Thank You, Mr. Sunstein

Monday, March 06, 2017

Cass Sunstein has just done what others in the political establishment haven't done regarding Donald Trump's rhetoric concerning regulations: He has looked at what the President is actually doing. Let me add that, in doing so, Sunstein may have also inadvertently aided the cause of limited government, something he shows that Trump isn't doing (and it is for that, and that alone I am thanking him):

[Friday's executive] order calls for the official designation of "Regulatory Reform Officers" and "Regulatory Reform Task Forces" within each department and agency of the federal government.

The reform officers are charged with carrying out three earlier executive orders. The first is Trump's own requirement that agencies eliminate two regulations for every one that they issue. More surprisingly, the second and third come from Presidents Bill Clinton and Barack Obama. The Clinton order, issued in 1993, requires cost-benefit analysis of new regulations, along with approval by the Office of Information and Regulatory Affairs.

The 2011 Obama order calls for "retrospective review" of existing regulations, with the goal of getting rid of those that don't make sense. By requiring adherence to the Clinton and Obama orders, the Trump administration has signaled a degree of continuity with what came before. That's a good idea (and it's hardly deconstruction). [links omitted, emphasis added]
And lest we forget, Sunstein is no foe of the regulatory state.
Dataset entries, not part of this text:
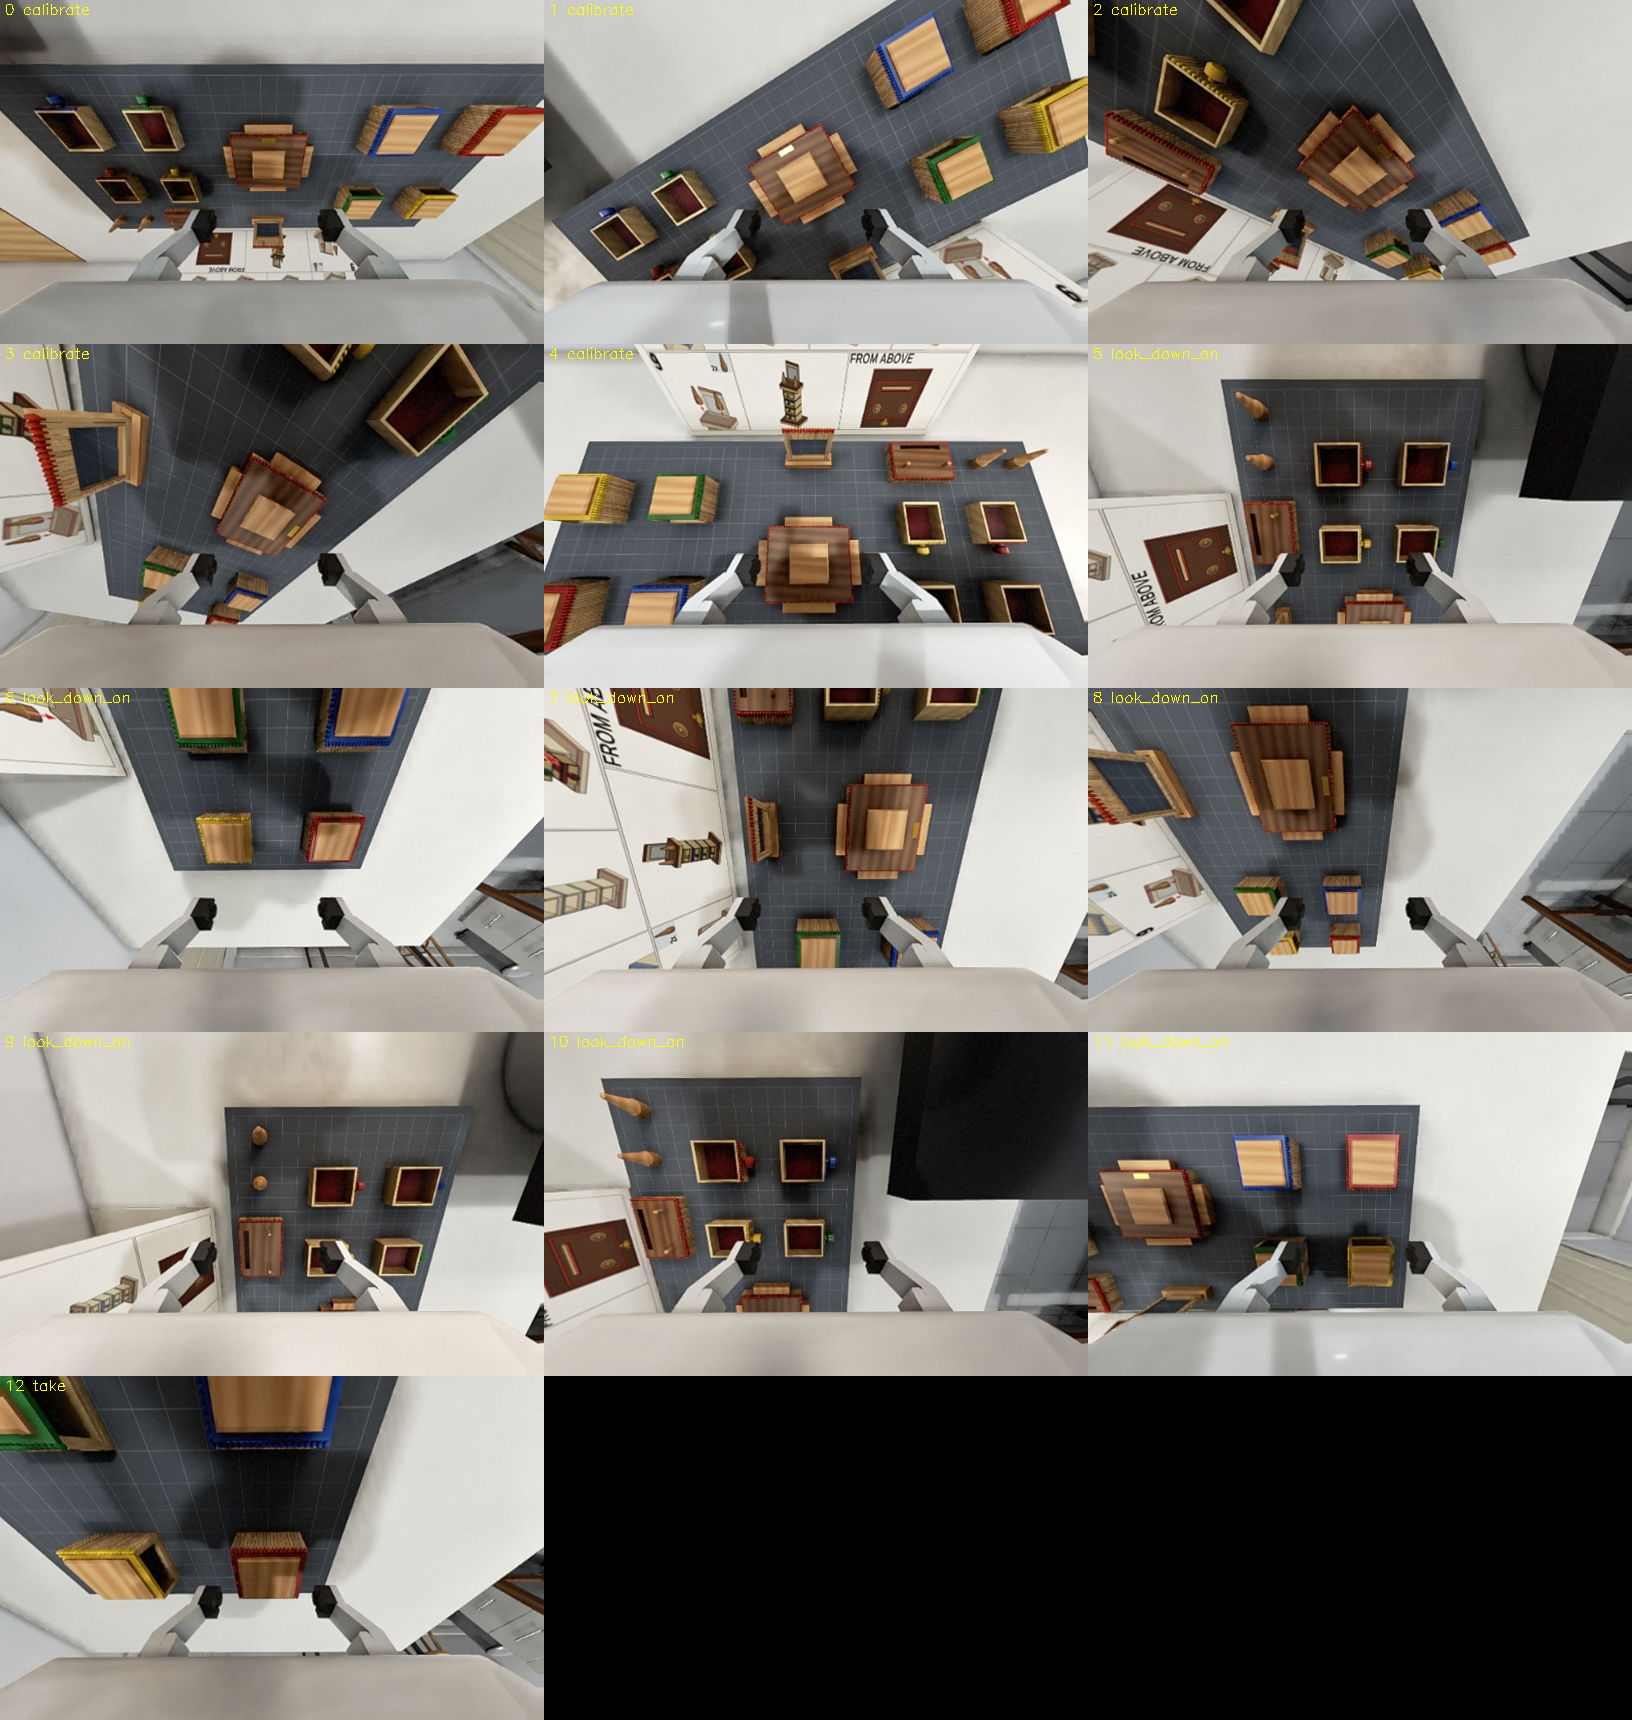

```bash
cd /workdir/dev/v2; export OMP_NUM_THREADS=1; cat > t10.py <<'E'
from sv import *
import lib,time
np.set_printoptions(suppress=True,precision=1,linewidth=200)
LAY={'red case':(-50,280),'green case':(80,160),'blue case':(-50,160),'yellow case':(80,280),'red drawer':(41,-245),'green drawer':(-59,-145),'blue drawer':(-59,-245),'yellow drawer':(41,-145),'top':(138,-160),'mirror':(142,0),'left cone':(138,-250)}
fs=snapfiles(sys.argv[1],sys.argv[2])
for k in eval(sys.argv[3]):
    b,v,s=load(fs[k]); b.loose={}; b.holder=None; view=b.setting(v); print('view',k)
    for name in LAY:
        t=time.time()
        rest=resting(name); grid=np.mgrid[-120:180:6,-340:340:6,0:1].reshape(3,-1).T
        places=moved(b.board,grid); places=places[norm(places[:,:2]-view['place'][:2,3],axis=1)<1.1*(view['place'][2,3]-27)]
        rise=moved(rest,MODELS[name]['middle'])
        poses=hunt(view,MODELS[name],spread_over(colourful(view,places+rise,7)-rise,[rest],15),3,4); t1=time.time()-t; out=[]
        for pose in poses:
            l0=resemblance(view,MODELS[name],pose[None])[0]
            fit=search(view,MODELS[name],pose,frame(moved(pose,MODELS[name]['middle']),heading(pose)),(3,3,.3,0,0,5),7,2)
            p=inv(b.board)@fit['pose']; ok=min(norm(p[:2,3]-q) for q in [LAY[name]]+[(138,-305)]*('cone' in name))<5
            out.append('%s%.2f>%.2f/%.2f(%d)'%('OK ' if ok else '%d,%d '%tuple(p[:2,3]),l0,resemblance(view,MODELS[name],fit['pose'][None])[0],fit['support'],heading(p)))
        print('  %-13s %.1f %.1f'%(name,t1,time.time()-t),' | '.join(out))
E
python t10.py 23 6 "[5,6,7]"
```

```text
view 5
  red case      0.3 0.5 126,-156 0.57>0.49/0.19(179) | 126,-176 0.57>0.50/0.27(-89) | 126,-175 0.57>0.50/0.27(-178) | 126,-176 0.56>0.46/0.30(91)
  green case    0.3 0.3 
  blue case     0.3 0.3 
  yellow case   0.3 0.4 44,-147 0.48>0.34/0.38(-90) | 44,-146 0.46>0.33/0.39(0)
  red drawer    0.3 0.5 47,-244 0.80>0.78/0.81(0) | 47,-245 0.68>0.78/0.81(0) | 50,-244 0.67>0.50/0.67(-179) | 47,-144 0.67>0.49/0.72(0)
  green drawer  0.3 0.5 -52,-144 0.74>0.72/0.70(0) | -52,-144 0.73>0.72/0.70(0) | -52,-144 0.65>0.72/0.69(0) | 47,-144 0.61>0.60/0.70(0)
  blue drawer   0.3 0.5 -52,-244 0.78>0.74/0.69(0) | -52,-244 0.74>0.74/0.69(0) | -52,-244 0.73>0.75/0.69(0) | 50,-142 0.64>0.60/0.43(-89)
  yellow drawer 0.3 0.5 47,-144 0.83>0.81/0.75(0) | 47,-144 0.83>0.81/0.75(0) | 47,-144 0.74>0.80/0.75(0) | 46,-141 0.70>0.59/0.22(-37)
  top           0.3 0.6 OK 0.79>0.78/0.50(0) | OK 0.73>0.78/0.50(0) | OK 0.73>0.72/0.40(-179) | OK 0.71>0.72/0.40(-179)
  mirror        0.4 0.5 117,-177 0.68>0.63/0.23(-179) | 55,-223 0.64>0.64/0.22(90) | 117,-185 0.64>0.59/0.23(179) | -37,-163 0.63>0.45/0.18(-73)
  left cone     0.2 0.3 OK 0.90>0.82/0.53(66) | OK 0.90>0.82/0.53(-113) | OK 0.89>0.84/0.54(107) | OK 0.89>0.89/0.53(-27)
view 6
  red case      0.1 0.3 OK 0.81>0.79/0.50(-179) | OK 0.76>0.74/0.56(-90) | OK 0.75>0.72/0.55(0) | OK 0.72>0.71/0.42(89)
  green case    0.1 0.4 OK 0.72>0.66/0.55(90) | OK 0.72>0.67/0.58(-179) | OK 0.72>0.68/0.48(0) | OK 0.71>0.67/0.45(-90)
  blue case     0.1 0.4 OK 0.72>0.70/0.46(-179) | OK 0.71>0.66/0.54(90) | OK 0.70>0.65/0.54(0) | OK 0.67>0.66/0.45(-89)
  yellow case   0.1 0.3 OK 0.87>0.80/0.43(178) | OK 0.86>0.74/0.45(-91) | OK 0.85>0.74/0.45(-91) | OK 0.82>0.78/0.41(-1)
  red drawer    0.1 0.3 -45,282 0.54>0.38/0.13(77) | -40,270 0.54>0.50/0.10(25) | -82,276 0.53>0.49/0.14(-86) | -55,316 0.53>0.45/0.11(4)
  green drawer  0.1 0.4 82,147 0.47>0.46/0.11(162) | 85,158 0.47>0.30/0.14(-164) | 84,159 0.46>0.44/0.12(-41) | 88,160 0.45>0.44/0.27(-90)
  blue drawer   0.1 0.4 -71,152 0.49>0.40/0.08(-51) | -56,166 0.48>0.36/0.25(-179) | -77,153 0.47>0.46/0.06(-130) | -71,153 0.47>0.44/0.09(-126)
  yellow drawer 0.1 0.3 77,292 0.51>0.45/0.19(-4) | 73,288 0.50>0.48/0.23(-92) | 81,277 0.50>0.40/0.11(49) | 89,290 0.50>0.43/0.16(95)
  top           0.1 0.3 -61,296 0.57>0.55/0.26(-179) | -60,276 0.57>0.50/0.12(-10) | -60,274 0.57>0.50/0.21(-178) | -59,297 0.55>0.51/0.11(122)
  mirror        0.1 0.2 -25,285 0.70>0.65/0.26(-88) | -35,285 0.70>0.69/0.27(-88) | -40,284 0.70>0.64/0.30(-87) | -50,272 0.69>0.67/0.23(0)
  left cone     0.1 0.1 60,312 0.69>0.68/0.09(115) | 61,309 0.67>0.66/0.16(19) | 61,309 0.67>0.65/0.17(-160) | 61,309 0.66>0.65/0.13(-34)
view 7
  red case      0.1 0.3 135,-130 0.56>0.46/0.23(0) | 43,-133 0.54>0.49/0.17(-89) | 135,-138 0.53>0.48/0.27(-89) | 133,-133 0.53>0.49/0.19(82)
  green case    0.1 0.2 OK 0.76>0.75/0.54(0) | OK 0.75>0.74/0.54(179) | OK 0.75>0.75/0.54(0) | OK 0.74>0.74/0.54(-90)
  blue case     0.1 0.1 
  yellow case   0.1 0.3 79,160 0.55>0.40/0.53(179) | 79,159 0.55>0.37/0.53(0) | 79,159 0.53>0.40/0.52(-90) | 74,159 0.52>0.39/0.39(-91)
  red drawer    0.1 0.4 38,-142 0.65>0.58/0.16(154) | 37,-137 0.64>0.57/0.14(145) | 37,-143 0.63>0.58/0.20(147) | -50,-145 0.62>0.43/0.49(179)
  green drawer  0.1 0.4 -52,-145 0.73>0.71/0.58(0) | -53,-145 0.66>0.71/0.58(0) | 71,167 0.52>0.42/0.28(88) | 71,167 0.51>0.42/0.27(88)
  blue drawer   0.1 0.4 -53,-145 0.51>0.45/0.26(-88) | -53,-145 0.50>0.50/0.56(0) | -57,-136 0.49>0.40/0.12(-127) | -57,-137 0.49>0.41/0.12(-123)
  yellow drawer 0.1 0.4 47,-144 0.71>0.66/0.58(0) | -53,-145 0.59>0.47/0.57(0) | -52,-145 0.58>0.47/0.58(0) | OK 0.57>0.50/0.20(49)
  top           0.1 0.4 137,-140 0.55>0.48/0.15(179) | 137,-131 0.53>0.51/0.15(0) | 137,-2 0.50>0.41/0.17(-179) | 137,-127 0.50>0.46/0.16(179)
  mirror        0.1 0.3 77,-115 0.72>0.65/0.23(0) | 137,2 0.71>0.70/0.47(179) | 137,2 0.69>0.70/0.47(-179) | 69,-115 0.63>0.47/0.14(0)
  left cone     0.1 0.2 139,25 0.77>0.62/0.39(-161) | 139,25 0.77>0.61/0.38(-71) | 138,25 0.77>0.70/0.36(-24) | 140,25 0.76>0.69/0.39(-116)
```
Here are what he regards as the only alternatives going forward:
... Almost no one likes regulation in the abstract, but if we are speaking of food safety, highway safety, air pollution standards or protection of disabled people against discrimination, it makes no sense to take a meat ax to the administrative state.

What's needed is a scalpel, in the form of an evidence-based effort to see what really deserves to go, after close engagement with the American public.... [links omitted, emphasis added]
But that stands to reason: Nobody who thinks individuals need to be "nudged" with a gun for their own good is going to be able to imagine, say, (a) businessmen realizing that they have incentives to offer safe products, (b) a legal system consistently applying the principle of private property slamming the brakes on pollution, (c) better-educated members of the public, no longer lulled to sleep by government watchers being more careful about what they purchase, or (d) private groups subsuming much of what government agencies now do to set standards for more specialized industries. To truly deregulate, we would need axes, scalpels, and sun-setting for an orderly transition to capitalism, not that Sunstein -- or, as he correctly indicates, Trump -- is speaking of such. It is possible that reducing the size of this tumor may buy some temporary relief, but the tumor will remain, no matter what the patient is led to believe.

So, as the Trump years and their aftermath march on, when we inevitably hear that Trump "deregulated" this or that, don't forget what Sunstein has observed. Trump has undertaken the quixotic task of "reforming" a fundamentally flawed (and hence, unreformable) system. So when we hear "deregulation" being blamed for some ill down the road, remember that that's not what's happening right now.

-- CAV


Kyle Haight said...

I'm partial to using "regulatory revision" instead of "deregulation", because what's actually happening is a modification or revision of a persistent system of economic regulation. It may be that the revised system causes less economic damage than the pre-revised system, but both are still systems of economic controls and suffer from the fundamental flaws inherent to government interference in the freedom of production and trade.

Gus Van Horn said...


I like that. I am tempted with "tweaking," which may be fundamentally correct, but opaque to anyone who doesn't understand why regulation is fundamentally wrong. Your term both avoids conceding the premise that regulation is somehow okay and provokes clarifying conversation.